"I think last week, the big washout in NXP Semis has given you a buying opportunity," the "Mad Money" host argued. "At these levels, I think this semiconductor company is pretty attractive ... even without a takeover."
Cramer noted how radically Wall Street's tune changed in the days following Qualcomm's termination of the negotiations and the soft quarterly earnings report NXP issued the next day.
NXP's stock got slammed on its second-quarter results. But then five different analysts upgraded its stock, stopping the decline in its tracks and setting CEO Richard Clemmer up for an incredibly bullish Friday interview on CNBC.
"While the organization has experienced a level of deal fatigue, the core basics of the business have actually strengthened," Clemmer told CNBC's David Faber on "Squawk on the Street," highlighting NXP's strong position in two key markets: autos and the internet of things.
Clemmer also predicted that NXP could reach a 3-year compound growth rate of 5 to 7 percent, roughly 50 percent faster than the growth in its addressable market.
As for the stock, the CEO said NXP is also starting a 15 percent share buyback program, which could boost earnings significantly if the chipmaker executes quickly, according to a J.P. Morgan report.
"I think that's a pretty compelling argument," Cramer said. "Let's not forget that while NXP is a $95 stock, Qualcomm was willing to pay $127.50 per share for the whole enchilada. In other words, the folks who run Qualcomm — real smart people — thought NXP was worth $32 more than where it's currently trading."
The end of the Qualcomm saga could have benefited NXP on another critical front. In NXP's last earnings report, Clemmer mentioned that the company had lost some "strategic" mobile business.
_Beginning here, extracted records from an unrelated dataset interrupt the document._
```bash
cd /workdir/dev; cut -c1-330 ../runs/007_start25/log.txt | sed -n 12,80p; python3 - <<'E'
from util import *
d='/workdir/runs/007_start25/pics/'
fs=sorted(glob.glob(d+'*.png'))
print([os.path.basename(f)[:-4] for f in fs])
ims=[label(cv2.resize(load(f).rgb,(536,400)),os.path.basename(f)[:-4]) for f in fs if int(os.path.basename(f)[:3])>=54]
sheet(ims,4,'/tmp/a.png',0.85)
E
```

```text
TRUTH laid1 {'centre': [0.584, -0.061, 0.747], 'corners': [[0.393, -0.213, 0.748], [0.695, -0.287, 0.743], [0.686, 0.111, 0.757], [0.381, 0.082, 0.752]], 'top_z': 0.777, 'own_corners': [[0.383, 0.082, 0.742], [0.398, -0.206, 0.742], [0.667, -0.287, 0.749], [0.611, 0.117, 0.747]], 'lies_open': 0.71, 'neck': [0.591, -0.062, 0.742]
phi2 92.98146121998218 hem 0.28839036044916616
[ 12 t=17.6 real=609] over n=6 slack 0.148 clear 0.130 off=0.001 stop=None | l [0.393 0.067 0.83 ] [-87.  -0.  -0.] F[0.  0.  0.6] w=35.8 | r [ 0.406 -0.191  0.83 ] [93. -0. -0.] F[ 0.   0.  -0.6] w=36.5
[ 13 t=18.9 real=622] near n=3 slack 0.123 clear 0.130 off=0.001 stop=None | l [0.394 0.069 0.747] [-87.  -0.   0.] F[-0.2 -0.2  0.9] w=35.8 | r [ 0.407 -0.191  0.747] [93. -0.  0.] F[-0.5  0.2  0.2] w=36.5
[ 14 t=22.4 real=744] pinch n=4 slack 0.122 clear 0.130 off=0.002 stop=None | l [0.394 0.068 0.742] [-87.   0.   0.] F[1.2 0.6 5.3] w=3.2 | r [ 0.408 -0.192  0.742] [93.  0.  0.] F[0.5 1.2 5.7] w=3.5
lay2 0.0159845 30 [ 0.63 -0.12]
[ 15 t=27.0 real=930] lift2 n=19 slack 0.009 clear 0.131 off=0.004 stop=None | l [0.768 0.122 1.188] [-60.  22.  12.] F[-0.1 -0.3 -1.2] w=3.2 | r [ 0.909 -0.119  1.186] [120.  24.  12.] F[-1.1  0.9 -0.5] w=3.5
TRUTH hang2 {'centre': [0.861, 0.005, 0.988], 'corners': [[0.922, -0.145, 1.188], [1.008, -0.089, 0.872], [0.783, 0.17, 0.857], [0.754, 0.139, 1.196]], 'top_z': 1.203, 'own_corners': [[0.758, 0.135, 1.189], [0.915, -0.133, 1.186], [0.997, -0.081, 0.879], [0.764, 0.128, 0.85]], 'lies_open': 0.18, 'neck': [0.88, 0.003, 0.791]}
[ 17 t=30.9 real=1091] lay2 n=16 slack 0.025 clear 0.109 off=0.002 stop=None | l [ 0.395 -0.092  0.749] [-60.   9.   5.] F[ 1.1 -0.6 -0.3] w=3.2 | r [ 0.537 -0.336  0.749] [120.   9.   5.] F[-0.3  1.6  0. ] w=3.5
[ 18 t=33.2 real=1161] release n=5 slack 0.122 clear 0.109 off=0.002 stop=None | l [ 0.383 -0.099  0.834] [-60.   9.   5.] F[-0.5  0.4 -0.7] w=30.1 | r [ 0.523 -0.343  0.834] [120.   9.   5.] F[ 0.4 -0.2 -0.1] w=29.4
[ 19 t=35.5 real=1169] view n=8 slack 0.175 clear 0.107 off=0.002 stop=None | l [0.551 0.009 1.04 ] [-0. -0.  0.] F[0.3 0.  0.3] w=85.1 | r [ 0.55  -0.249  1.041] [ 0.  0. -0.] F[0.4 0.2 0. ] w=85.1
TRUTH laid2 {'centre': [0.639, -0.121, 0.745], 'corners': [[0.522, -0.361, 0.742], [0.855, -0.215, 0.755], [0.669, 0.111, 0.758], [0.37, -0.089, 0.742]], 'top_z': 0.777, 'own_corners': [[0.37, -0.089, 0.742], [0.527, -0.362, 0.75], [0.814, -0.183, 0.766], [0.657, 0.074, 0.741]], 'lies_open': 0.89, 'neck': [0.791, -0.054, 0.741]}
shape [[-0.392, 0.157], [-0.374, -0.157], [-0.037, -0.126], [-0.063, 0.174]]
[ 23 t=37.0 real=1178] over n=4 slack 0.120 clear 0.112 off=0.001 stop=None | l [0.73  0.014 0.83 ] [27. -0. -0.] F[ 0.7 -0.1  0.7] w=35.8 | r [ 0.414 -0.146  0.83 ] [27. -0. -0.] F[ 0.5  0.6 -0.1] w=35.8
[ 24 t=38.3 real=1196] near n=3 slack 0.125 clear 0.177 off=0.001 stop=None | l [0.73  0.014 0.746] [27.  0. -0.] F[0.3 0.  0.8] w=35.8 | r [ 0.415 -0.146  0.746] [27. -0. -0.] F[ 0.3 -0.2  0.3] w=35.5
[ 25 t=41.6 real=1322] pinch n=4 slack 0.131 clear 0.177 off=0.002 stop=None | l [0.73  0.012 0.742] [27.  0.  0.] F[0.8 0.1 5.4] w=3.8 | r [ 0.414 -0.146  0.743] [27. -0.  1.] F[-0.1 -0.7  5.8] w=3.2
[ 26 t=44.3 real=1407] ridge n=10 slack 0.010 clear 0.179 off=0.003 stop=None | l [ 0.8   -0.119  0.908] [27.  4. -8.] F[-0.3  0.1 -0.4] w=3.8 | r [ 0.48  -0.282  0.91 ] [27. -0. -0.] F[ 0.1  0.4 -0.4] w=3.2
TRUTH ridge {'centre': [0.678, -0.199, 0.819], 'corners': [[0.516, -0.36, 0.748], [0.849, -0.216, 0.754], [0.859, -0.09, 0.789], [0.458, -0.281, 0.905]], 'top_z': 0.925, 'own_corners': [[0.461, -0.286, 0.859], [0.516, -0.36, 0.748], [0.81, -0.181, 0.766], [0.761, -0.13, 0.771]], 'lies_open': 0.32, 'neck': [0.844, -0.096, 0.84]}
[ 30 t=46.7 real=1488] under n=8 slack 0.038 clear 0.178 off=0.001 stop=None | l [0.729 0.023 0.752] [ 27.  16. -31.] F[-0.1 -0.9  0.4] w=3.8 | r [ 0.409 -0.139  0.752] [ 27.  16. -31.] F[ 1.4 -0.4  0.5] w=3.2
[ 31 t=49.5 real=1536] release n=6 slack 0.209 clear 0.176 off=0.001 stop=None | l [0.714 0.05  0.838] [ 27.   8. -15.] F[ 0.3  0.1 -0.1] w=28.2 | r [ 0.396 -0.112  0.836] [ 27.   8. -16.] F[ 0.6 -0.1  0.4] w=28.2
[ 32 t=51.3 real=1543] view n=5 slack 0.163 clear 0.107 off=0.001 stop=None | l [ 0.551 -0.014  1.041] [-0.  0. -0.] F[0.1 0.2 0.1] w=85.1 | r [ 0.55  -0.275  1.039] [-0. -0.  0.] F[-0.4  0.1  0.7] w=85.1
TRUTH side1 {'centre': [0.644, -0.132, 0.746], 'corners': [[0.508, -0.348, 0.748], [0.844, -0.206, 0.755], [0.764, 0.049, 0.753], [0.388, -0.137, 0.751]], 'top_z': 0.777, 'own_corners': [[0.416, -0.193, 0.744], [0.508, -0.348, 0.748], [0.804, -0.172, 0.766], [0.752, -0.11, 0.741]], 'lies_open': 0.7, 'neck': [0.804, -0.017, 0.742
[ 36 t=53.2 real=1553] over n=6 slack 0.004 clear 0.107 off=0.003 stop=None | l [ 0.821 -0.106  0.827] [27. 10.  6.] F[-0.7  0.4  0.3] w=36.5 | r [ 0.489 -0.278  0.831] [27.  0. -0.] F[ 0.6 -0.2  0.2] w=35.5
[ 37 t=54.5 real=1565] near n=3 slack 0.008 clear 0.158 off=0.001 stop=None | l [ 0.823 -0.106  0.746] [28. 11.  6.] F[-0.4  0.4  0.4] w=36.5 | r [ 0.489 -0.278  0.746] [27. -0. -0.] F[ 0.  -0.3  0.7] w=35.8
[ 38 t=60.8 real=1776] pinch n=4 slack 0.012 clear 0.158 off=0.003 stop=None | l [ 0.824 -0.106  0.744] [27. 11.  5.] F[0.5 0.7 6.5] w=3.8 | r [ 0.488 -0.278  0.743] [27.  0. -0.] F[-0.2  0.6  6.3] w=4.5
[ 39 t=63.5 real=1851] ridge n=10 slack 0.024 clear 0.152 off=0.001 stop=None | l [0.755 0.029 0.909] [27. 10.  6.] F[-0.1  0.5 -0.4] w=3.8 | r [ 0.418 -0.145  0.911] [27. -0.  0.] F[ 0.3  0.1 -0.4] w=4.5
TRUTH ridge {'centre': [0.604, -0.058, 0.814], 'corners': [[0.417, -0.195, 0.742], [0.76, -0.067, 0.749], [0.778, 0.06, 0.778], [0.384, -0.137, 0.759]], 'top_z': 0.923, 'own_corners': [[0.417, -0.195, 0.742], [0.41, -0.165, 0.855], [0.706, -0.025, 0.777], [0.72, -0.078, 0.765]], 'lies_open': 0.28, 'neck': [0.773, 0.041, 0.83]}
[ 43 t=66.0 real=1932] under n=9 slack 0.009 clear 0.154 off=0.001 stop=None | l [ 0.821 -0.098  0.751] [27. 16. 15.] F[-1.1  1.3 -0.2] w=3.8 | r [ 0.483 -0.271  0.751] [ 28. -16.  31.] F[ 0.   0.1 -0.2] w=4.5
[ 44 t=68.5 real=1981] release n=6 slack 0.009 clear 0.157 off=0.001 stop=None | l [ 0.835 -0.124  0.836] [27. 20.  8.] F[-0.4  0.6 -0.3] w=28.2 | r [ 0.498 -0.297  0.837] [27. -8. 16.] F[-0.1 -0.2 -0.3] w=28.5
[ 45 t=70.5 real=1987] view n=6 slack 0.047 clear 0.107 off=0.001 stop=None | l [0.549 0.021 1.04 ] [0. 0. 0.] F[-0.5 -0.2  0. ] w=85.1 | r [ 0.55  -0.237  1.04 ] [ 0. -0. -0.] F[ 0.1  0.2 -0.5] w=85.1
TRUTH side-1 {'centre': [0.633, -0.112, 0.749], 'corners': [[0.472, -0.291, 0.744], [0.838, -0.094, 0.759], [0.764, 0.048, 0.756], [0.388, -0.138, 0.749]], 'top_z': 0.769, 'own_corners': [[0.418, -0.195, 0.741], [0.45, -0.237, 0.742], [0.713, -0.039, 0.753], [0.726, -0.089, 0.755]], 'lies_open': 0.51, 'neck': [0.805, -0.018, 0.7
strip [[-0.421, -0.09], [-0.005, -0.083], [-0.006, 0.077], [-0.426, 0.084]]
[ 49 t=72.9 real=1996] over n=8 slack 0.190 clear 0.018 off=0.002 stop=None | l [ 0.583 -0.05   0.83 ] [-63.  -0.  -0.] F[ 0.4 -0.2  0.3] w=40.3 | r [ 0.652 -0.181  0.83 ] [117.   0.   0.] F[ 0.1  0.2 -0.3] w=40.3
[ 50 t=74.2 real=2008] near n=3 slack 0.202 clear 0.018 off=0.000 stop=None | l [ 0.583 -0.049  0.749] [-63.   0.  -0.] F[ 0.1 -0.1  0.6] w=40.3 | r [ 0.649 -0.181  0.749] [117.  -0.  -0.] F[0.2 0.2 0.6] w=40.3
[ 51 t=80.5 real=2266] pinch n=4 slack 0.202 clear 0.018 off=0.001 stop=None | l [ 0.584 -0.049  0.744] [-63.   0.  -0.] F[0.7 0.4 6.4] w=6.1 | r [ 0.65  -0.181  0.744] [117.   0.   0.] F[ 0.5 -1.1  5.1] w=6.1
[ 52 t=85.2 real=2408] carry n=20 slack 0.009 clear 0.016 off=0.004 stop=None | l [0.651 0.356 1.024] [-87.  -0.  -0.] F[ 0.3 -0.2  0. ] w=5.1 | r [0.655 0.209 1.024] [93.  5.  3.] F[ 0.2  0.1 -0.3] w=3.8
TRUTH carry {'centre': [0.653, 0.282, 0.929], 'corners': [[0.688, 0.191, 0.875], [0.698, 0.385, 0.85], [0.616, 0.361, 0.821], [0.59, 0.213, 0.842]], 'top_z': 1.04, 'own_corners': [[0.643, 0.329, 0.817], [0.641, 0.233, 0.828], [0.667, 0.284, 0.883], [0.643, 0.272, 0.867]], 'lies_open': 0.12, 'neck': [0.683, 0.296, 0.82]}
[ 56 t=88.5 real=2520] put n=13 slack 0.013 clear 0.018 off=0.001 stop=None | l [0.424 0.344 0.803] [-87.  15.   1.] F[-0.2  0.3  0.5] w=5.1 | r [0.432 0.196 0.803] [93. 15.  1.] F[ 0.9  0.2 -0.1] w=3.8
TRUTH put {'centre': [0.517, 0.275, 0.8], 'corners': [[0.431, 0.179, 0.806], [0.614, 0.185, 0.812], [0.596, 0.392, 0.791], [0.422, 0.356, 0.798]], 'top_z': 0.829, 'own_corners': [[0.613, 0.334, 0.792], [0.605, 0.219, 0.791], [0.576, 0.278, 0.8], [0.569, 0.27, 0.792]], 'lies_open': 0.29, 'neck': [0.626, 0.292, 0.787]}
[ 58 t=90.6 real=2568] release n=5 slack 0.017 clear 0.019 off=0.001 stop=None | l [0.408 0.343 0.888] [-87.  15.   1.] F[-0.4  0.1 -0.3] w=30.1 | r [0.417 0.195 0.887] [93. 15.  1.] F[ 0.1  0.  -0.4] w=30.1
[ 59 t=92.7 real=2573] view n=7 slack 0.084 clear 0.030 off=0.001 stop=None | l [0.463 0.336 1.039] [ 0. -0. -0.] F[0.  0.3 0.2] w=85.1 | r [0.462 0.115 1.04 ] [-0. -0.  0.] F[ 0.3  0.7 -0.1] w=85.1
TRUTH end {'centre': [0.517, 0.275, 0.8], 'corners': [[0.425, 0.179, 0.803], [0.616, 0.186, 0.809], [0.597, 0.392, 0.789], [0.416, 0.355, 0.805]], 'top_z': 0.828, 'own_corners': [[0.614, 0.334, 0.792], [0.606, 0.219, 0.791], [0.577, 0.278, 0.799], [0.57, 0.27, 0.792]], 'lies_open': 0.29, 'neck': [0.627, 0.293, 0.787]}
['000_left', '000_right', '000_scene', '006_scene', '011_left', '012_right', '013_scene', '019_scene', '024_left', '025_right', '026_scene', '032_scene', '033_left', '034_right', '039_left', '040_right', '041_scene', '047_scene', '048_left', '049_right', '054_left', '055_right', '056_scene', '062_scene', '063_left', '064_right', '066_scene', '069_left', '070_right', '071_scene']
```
Cramer took that statement as Clemmer saying NXP had lost a key client in Apple, which could have walked away from NXP because it "didn't want to deal with a Qualcomm subsidiary" due to its spat with Qualcomm.
"Long term, I bet that they can win this business back," he said of NXP. "In short, this deal falling apart could actually be a positive, a major positive, for a big part of their business."
And even though one of Cramer's top technicians, Bob Lang, the founder of ExplosiveOptions.net and one of the brains behind TheStreet.com's Trifecta Stocks newsletter, warned that NXP's stock could turn bearish if it fell below the low $90s, Cramer felt the company's outlook was better than feared.
"Now that we know the Qualcomm deal is not happening, we can focus on NXP's prospects again and I like what I see," Cramer said. "I think you can buy some here and then add to your position if you like what the company has to say at their analyst day in September. It's a washed-out, de-risked tech story in a market filled with very risky dynamics."